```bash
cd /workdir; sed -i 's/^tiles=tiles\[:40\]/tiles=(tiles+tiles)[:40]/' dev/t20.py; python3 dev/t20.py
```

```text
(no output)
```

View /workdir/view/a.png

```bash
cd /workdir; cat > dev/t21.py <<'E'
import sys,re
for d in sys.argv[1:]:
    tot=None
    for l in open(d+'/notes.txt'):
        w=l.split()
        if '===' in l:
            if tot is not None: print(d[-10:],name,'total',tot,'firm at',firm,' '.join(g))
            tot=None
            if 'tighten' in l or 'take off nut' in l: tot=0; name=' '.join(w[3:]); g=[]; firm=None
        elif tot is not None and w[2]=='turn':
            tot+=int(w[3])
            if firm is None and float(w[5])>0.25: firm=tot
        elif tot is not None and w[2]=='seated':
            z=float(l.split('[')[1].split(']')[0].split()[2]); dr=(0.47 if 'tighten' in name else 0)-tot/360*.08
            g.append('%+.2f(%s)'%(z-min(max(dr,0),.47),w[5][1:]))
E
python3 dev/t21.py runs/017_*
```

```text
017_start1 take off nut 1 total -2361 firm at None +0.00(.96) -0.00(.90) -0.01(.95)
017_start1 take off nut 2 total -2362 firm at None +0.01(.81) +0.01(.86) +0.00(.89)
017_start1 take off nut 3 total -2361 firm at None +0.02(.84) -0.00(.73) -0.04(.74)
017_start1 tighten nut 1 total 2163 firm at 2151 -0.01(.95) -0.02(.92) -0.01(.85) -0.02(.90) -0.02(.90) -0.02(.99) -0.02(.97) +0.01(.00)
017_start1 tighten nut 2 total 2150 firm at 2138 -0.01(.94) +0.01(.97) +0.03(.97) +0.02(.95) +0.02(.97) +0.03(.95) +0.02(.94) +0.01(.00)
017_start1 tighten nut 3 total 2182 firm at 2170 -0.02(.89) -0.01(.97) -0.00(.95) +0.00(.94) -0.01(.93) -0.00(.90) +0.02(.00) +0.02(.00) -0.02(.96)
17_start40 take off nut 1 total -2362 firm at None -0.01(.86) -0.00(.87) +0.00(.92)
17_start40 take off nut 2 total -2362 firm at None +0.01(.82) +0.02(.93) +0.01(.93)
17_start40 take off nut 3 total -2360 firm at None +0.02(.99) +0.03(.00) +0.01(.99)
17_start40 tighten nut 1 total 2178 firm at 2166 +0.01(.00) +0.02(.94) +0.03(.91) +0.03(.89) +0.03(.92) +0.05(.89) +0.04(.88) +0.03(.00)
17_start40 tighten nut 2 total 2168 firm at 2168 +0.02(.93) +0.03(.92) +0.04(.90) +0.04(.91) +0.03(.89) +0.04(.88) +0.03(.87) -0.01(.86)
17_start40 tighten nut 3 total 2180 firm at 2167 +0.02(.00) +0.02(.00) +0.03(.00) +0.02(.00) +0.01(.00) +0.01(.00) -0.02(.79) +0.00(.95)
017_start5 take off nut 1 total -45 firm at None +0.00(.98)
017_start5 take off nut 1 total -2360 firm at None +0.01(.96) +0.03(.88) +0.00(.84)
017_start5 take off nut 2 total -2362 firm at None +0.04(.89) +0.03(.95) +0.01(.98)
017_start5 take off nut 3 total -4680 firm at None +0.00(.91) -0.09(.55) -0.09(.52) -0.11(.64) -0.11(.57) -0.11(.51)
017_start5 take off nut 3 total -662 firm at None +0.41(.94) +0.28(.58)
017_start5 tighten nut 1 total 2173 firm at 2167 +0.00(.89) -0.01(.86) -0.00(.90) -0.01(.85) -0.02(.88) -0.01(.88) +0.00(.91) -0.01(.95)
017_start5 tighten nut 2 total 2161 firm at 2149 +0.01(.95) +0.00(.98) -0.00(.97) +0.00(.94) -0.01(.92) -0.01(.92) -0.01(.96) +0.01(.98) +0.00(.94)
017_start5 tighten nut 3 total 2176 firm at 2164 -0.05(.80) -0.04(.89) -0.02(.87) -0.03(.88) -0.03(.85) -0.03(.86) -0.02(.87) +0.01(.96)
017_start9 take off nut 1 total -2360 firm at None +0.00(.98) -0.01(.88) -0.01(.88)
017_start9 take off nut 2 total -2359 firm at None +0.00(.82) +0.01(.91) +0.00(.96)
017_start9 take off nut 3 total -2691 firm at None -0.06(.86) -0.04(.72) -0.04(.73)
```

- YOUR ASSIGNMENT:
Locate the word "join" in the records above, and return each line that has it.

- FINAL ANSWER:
            if tot is not None: print(d[-10:],name,'total',tot,'firm at',firm,' '.join(g))
            if 'tighten' in l or 'take off nut' in l: tot=0; name=' '.join(w[3:]); g=[]; firm=None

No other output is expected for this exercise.